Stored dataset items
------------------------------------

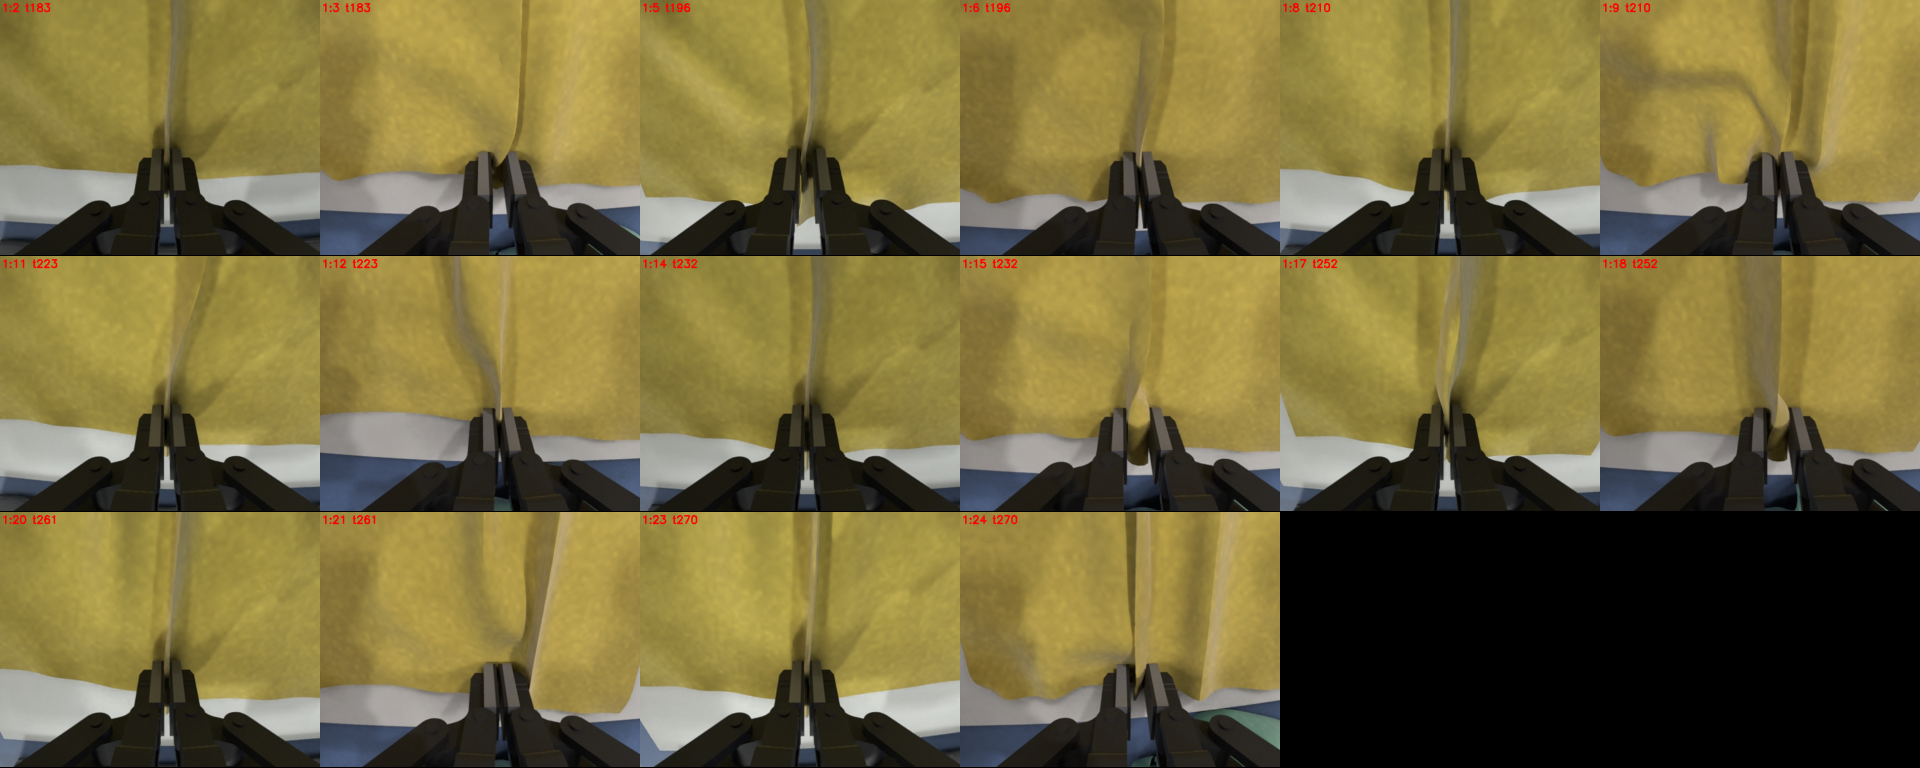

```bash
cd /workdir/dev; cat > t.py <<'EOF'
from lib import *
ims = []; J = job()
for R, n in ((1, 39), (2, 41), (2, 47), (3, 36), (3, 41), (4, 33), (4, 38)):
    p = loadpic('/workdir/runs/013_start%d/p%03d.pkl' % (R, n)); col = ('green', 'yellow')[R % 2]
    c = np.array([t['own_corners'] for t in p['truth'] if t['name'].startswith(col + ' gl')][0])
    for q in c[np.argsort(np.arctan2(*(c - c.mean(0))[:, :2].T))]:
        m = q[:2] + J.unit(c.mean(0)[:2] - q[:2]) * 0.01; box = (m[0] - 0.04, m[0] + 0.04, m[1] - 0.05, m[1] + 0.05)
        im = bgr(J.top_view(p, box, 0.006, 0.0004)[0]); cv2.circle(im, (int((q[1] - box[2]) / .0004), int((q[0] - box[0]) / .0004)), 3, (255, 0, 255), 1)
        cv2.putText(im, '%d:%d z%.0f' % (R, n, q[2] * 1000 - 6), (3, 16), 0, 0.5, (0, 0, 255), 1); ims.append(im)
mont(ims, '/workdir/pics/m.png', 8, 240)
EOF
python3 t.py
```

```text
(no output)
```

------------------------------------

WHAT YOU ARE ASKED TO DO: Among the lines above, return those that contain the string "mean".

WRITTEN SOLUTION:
    for q in c[np.argsort(np.arctan2(*(c - c.mean(0))[:, :2].T))]:
        m = q[:2] + J.unit(c.mean(0)[:2] - q[:2]) * 0.01; box = (m[0] - 0.04, m[0] + 0.04, m[1] - 0.05, m[1] + 0.05)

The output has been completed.